Yet other preferred cutting blade embodiments as according to this
invention have the blade forms or blade shapes laser cut, water-jet
cut, or otherwise cut from a sheet (or equivalent) of blade stock
material so as to not be stamped nor fabricated in a strip grinding
process.
Yet other preferred cutting blade embodiments as according to this
invention have at least one cutting edge formed thereon during a
strip grinding process and at least one other cutting edge formed
thereon by a non-strip grinding process, such as by a multi-axis
CNC grinder.
The cutting blades as according to the desired results and scope of
this invention have sharper cutting edges than prior art cutting
blades.
The cutting blades as according to the desired results and scope of
this invention have sharper cutting edges and are more rigid and
structurally strong than prior art cutting blades with similar
sharpnesses of cutting edges, or angles between opposing
bevels.
The cutting blades as according to the desired results and scope of
this invention enable thicker cutting blades to be produced more
economically.
The cutting blades as according to the desired results and scope of
this invention enable thicker cutting blades having acuter cutting
edges to be produced more economically.
The arrowhead cutting blades as according to the desired results
and scope of this invention are more lethal than prior art
conventional arrowhead cutting blades in that they provide a
sharper cutting edge, so as to better cut the game animals and
therefore maximize penetration and lethality.

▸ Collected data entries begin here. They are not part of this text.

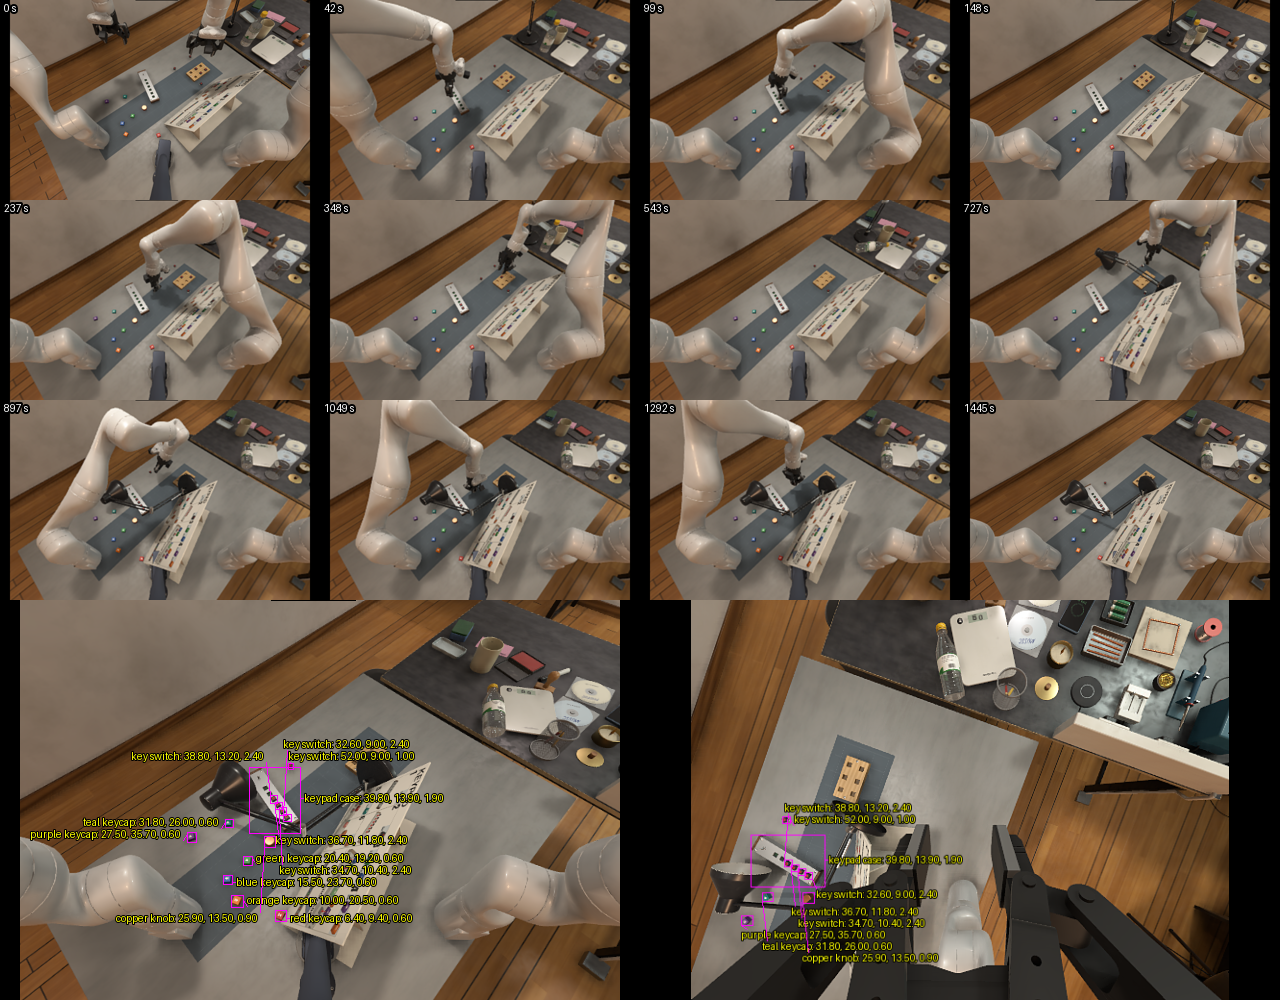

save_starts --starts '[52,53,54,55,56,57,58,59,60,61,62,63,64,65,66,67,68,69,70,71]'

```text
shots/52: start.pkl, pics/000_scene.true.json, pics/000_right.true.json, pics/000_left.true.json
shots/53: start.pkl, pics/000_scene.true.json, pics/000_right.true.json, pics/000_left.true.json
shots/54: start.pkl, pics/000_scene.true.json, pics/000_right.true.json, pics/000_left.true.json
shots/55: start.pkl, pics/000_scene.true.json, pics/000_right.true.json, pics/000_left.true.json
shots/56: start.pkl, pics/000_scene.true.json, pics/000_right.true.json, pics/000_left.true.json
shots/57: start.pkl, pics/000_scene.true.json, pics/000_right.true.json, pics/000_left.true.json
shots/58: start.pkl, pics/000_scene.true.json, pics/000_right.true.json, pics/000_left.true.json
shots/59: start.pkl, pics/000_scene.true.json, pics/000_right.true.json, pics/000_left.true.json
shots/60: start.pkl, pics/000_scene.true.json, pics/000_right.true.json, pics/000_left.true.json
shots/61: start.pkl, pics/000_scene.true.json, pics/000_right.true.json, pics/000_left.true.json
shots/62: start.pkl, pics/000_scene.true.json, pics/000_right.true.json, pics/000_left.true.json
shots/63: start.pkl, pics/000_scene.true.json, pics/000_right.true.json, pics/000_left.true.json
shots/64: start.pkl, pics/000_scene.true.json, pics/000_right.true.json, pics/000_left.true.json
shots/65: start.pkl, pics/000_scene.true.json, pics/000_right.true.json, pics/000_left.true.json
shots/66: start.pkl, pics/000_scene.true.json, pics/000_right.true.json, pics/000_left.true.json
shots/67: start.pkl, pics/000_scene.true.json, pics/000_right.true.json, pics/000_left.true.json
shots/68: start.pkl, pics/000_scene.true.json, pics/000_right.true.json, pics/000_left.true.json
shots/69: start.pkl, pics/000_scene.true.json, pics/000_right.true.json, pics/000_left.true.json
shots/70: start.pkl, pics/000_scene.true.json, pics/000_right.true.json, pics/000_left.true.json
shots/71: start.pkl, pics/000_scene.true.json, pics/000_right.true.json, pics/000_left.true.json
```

As has been shown in the above discussion, the cutting blades of
the arrowheads and the cutting blades of the other cutting devices
as according to this invention overcome deficiencies inherent in
prior art cutting blades.
With the above objects and advantages in view, other objects and
advantages of the invention will more readily appear as the nature
of the invention is better understood, the invention is comprised
in the novel construction, combination and assembly of parts
hereinafter more fully described, illustrated, and claimed.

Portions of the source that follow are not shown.